Les temps sont durs.

Elle s’éventait. Elle portait une robe de toile rose. Sa figure massive et vermeille était impassible. « Affreuse créature ! » pensa-t-il. Elle fit un mouvement pour se lever. Il se jeta vers elle.

— Non ! Attendez ! Ne partez pas !

Que pouvait-il lui dire encore ? Supplier ? Inutile ! Promettre ? Inutile ! Marchander ? Comment ? Il avait oublié. À l’école de l’Europe, lui, Dario Asfar, petit Levantin des ports et des bouges, avait cru acquérir le sentiment de la honte et celui de l’honneur. Il fallait maintenant oublier les quinze années passées en France, cette culture française, ce titre de médecin français arraché avec peine à l’Occident, non comme on prend le cadeau d’une mère, mais comme on vole le morceau de pain d’une étrangère. Simagrées inutiles de l’Europe ! Elles ne lui avaient pas donné à manger. Il avait le ventre creux, les poches vides, les semelles percées, à Nice, en 1920, à trente-cinq ans, comme au temps de sa jeunesse. Il pensa avec amertume qu’il ne connaissait pas le maniement de ces armes nouvelles : la dignité, la fierté, et qu’il fallait recourir à la prière et au troc, à la sagesse éprouvée, ancienne.

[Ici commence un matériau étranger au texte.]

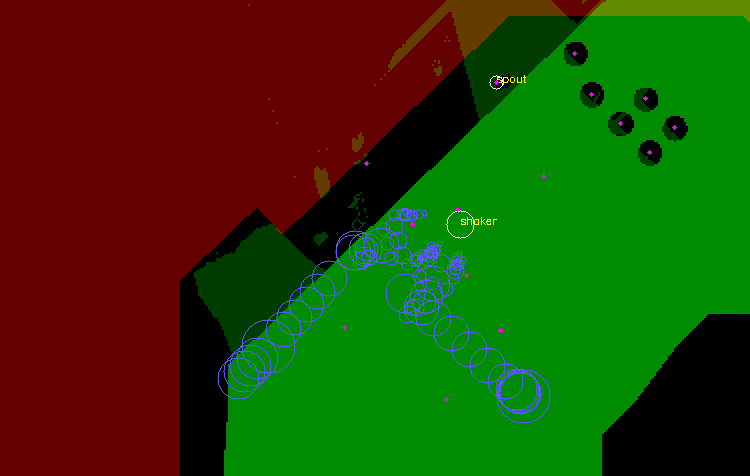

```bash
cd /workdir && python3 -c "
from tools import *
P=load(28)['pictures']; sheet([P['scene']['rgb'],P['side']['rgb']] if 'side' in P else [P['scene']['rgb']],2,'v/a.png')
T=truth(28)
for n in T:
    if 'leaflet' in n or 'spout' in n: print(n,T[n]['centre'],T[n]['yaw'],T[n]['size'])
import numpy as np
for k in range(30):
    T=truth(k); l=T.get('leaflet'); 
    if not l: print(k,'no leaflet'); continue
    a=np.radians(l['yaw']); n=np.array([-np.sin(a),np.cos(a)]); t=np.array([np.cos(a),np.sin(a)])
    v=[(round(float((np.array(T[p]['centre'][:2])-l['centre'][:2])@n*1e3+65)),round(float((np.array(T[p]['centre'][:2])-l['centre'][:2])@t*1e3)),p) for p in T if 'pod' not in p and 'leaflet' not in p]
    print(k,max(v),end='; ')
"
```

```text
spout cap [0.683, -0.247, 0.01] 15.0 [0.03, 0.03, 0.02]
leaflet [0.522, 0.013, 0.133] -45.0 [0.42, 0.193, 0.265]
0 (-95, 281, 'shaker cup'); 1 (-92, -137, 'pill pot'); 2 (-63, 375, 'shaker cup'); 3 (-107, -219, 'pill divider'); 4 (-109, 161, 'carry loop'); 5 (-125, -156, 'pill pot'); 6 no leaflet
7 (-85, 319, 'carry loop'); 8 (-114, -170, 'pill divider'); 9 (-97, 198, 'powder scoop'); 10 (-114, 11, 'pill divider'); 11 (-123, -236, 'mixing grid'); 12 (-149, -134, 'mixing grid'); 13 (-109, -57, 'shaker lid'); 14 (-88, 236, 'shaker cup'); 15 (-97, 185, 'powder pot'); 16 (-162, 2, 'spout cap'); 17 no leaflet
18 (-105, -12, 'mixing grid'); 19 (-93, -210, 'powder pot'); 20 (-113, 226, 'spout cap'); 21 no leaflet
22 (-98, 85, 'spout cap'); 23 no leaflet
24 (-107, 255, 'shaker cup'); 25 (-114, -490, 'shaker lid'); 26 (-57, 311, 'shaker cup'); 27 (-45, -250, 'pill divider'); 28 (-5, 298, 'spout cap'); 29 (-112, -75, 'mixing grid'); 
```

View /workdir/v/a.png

« Les autres vont en horde, encadrés, menés », songea-t-il. « Je suis seul. Je chasse seul, pour ma femme et mon petit ! »

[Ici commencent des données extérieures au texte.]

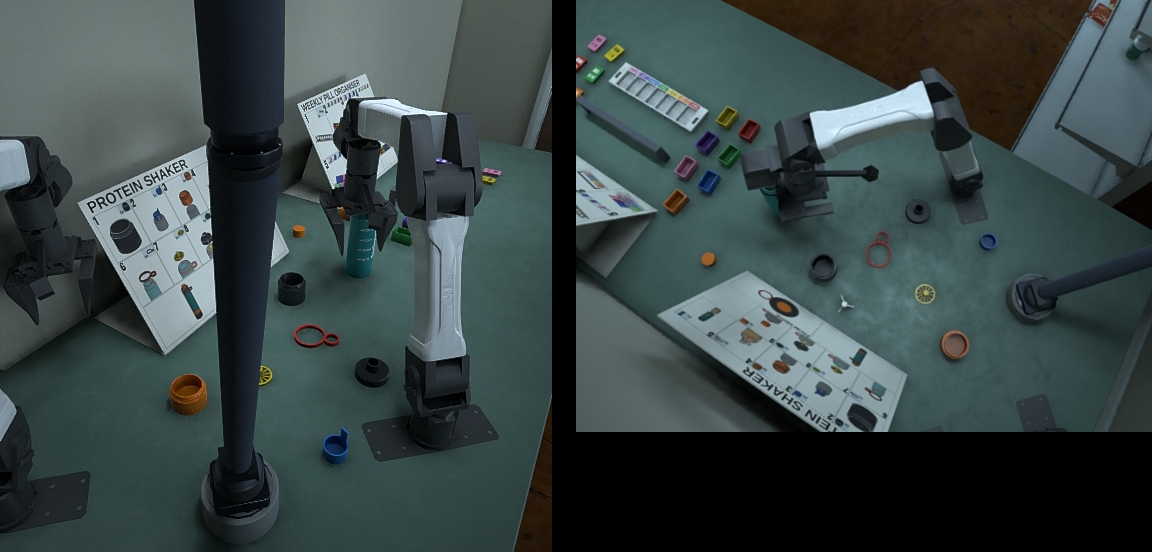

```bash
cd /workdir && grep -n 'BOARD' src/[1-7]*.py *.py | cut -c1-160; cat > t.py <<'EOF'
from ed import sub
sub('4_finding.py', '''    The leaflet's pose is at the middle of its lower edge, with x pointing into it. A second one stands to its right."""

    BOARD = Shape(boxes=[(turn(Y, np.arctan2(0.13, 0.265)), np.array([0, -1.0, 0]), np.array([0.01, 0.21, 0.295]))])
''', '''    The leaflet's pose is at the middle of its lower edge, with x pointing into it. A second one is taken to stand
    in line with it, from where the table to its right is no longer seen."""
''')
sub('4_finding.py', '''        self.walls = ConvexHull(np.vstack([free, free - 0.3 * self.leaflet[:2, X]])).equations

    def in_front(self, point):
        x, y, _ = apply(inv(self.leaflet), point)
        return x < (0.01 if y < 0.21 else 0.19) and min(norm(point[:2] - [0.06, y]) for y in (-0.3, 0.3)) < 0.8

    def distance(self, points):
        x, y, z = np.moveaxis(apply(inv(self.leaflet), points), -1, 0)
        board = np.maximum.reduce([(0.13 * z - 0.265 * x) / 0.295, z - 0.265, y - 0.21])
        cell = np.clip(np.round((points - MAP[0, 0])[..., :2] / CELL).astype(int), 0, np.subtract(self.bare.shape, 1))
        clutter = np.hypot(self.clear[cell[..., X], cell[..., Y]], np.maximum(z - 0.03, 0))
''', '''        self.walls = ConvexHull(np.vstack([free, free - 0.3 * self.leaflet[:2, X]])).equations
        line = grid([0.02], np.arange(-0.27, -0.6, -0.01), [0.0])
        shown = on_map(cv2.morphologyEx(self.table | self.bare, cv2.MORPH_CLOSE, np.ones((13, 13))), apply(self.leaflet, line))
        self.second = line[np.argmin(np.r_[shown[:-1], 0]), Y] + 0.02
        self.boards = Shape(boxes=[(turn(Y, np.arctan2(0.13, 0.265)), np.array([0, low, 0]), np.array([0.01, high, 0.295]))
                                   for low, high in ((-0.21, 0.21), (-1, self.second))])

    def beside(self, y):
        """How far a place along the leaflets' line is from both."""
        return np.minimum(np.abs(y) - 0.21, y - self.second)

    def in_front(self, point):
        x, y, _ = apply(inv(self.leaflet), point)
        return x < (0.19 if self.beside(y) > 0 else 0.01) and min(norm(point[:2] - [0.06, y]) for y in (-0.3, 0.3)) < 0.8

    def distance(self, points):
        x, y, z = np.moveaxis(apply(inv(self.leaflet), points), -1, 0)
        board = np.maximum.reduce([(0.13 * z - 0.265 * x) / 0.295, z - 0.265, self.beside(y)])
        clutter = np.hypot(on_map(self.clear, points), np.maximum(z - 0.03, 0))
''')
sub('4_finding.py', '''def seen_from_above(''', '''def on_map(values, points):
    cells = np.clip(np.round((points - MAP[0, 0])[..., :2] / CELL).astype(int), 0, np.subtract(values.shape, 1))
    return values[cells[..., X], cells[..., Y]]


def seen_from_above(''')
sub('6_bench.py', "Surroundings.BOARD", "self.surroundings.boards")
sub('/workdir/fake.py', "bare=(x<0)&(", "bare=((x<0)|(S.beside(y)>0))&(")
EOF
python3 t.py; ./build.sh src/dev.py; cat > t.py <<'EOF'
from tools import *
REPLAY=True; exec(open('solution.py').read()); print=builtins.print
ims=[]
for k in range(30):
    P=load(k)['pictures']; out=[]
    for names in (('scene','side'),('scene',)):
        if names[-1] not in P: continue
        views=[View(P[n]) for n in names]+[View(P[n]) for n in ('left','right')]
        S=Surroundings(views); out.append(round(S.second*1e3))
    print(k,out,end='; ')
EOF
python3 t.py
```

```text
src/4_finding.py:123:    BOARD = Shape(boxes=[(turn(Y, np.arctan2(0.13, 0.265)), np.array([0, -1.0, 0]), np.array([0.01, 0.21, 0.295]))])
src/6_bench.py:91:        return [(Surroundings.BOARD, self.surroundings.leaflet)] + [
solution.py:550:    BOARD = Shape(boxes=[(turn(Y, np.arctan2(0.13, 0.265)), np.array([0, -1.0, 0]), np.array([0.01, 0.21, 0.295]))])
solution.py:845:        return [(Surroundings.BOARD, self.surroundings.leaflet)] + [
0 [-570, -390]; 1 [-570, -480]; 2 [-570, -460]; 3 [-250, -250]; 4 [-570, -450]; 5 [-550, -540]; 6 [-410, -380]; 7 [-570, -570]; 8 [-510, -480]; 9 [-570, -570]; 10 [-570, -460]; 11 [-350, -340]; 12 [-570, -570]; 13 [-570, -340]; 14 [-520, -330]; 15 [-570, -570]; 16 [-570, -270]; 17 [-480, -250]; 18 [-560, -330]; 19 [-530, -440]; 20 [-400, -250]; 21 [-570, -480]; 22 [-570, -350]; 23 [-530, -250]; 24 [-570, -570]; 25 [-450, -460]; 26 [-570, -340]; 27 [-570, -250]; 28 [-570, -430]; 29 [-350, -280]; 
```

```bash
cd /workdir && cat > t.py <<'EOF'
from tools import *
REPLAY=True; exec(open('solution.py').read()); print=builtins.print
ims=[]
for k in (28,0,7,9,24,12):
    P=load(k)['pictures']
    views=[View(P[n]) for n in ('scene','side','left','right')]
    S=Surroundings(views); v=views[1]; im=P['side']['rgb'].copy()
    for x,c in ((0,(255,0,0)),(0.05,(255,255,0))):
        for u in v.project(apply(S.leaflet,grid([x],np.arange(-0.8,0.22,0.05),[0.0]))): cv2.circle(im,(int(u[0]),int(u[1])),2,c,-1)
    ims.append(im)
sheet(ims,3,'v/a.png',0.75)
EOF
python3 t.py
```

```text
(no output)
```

— Comment voulez-vous que je vive ? s’écria-t-il, personne ne me connaît dans votre ville. Voici quatre mois que j’habite Nice. J’ai fait tous les sacrifices pour venir m’installer ici. À Paris, la fortune était à ma porte. Il ne fallait qu’attendre. (Il mentait. Il désirait la convaincre à tout prix.) Ici, je ne soigne que des Russes. Je ne connais que des émigrés affamés. Pas un Français ne m’appelle. Personne n’a confiance en moi. C’est ma figure, mon accent, je ne sais quoi, dit-il, et, en parlant, il passait la main sur ses cheveux de jais, ses maigres joues brunes, ses paupières aux longs cils de femme qui cachaient à demi des yeux durs et fiévreux. La confiance ne se force pas, Marthe Alexandrovna. Vous êtes russe, vous savez comme on vit à l’écart. J’ai un diplôme de médecin français, l’habitude de la France, j’ai acquis la nationalité française, mais on me traite en étranger, et je me sens étranger. Il faut attendre. Je vous répète : la confiance ne se force pas, mais se sollicite, se gagne patiemment. Mais, en attendant, il faut vivre. C’est votre intérêt de m’aider, Marthe Alexandrovna.